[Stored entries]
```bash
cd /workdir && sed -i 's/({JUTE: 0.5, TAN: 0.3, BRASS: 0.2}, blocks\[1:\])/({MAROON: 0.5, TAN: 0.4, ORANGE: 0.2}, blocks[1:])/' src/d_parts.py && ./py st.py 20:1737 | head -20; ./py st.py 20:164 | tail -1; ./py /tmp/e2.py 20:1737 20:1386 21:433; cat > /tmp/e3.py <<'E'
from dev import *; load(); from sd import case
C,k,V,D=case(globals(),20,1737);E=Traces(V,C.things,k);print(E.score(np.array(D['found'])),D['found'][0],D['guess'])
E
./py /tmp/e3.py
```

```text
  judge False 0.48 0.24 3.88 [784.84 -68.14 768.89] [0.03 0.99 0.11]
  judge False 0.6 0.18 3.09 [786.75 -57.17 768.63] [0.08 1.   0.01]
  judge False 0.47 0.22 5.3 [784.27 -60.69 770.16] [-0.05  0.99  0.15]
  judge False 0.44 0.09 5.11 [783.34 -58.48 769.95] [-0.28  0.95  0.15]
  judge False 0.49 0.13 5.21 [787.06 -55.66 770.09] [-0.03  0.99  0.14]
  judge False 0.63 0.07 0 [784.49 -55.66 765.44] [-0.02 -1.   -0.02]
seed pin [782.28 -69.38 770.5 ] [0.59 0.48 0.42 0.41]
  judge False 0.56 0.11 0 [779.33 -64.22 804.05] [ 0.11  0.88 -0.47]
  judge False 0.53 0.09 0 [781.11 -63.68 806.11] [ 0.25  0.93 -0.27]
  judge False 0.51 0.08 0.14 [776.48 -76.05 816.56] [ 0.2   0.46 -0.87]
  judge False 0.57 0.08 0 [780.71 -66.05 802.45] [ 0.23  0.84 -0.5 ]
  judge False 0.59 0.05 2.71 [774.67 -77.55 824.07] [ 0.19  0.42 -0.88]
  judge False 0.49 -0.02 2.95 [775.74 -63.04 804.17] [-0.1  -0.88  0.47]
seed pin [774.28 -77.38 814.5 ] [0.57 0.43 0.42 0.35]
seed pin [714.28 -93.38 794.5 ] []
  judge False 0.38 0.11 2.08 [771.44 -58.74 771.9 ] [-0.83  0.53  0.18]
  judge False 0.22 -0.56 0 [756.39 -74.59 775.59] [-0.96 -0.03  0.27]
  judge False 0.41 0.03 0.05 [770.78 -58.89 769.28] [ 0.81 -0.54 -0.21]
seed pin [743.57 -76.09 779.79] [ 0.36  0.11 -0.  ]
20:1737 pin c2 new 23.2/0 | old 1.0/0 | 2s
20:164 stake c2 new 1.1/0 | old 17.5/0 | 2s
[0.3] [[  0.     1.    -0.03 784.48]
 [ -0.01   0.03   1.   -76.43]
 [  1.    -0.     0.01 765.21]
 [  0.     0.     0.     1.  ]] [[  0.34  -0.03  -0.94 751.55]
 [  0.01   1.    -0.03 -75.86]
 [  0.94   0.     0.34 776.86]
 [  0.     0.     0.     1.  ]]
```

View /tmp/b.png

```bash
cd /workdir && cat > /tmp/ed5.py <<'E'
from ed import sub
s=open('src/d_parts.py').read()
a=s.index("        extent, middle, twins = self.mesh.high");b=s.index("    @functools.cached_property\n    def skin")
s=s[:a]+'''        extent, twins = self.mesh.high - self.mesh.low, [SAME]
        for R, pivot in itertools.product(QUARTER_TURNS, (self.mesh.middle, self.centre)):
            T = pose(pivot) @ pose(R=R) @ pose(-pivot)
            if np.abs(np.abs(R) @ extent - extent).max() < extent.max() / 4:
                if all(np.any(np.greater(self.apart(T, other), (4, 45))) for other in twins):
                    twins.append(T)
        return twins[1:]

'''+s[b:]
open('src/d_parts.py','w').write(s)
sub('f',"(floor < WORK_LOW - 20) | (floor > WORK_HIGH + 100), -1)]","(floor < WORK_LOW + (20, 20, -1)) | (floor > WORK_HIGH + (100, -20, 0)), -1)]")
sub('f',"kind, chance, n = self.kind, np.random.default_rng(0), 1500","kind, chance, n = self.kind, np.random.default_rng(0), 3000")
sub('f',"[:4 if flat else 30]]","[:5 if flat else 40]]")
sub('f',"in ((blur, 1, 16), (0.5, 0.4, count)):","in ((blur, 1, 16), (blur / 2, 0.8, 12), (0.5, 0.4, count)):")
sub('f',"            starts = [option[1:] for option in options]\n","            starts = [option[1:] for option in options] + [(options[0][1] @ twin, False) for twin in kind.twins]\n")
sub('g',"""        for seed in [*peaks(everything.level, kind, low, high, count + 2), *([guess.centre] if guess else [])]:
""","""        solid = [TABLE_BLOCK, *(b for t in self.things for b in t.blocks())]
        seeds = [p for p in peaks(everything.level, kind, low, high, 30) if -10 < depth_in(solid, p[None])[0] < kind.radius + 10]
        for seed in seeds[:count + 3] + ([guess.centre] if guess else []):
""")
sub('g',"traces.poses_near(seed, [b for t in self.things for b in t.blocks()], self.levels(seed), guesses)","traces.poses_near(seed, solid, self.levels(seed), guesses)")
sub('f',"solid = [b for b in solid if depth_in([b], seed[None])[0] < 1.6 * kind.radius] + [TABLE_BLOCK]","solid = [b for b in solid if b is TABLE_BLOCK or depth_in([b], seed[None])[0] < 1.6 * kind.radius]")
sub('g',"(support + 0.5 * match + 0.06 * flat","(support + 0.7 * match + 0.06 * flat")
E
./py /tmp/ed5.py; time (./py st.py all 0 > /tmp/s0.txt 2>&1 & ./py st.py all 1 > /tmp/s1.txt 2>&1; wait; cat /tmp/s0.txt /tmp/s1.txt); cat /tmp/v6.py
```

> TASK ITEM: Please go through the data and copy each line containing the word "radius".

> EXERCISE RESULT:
        seeds = [p for p in peaks(everything.level, kind, low, high, 30) if -10 < depth_in(solid, p[None])[0] < kind.radius + 10]
sub('f',"solid = [b for b in solid if depth_in([b], seed[None])[0] < 1.6 * kind.radius] + [TABLE_BLOCK]","solid = [b for b in solid if b is TABLE_BLOCK or depth_in([b], seed[None])[0] < 1.6 * kind.radius]")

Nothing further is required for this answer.